In previous studies, strong associations were observed between Aspergillus infection and NTM-PD. A cross-sectional study reported that among 126 CPA patients, 14.9% had NTM-PD, making it one of the most common underlying lung diseases [29]. Another case-control study also showed that positivity for Aspergillus serology in patients with bronchiectasis with NTM-PD was 5-fold that in those without NTM-PD [14]. In agreement with these results, we observed that NTM-PD was associated with an increased risk of aspergillosis in patients with bronchiectasis. However, only 1 of 19 patients with NTM-PD developed aspergillosis. As the number of patients with NTM-PD was small, our results should be interpreted with caution, and future studies with larger sample sizes are warranted to unveil the link between NTM-PD and increased risk of aspergillosis in patients with bronchiectasis.

ICS use has been regarded as a major risk factor for Aspergillus infection in patients with cystic fibrosis [30,31,32]. In a recent study, the use of ICS in patients with cystic fibrosis was associated with the isolation of Aspergillus fumigatus in sputum [33]. It has not been clear until now whether the use of ICS increases the risk of aspergillosis in patients with non-cystic fibrosis bronchiectasis. In this study, the use of ICS was associated with an increased risk of incident aspergillosis in univariable analysis; however, the association disappeared after adjustment for covariates in the multivariable analysis. Likewise, the small number of aspergillosis cases might have been related to the statistical insignificance of the use of systemic corticosteroids in patients with bronchiectasis. Thus, future studies are needed to clarify the relationship between corticosteroids use and the development of aspergillosis in patients with bronchiectasis.

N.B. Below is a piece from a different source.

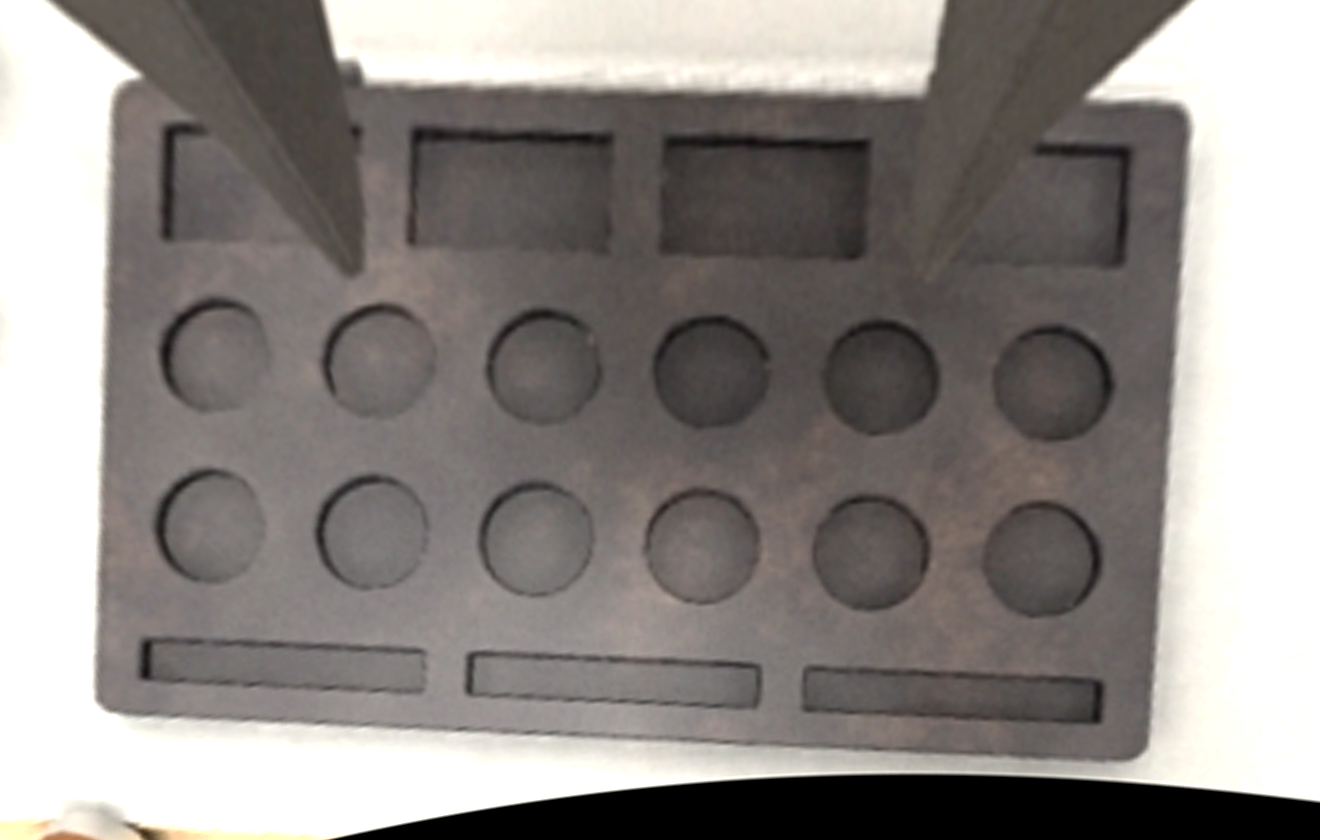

In this study, it was necessary to exclude bronchiectasis cases in which aspergillosis was diagnosed within one year after the diagnosis of bronchiectasis (approximately 0.5% of patients with bronchiectasis) to establish the aspergillosis-naive bronchiectasis cohort. Nevertheless, this finding indicates that some patients with bronchiectasis had coexisting aspergillosis at the time of cohort enrolment. Thus, it is important to develop appropriate clinical strategies to diagnose aspergillosis in patients with newly diagnosed bronchiectasis. However, there is no consensus on this issue. Only the ABPA test for etiologic evaluation has been mentioned in the recently revised British Thoracic Society guidelines for bronchiectasis [34]. Therefore, further studies regarding the evaluation and management of aspergillosis when bronchiectasis is diagnosed are urgently required.

There are several limitations of this study, mostly due to the limitations of the NHIS data related to ICD-10 diagnosis codes. First, we were unable to obtain clinical, radiological, or microbiological information. Second, defining aspergillosis based on ICD-10 codes may underestimate the actual cases of aspergillosis. Third, the incidence of aspergillosis was relatively small, which might have led to a lack of statistical significance in the potential risk factors.

5. Conclusions

The incidence of aspergillosis in patients with bronchiectasis was approximately 5-fold that in patients without bronchiectasis. The risk was higher in the female and younger (<60 years) patients. The risk factors for incident aspergillosis in bronchiectasis were comorbid pulmonary diseases, such as COPD, previous pulmonary TB, and NTM-PD. When managing patients with bronchiectasis, clinicians should consider paying more attention to those with comorbid pulmonary diseases in order to diagnose aspergillosis early and plan effective treatment.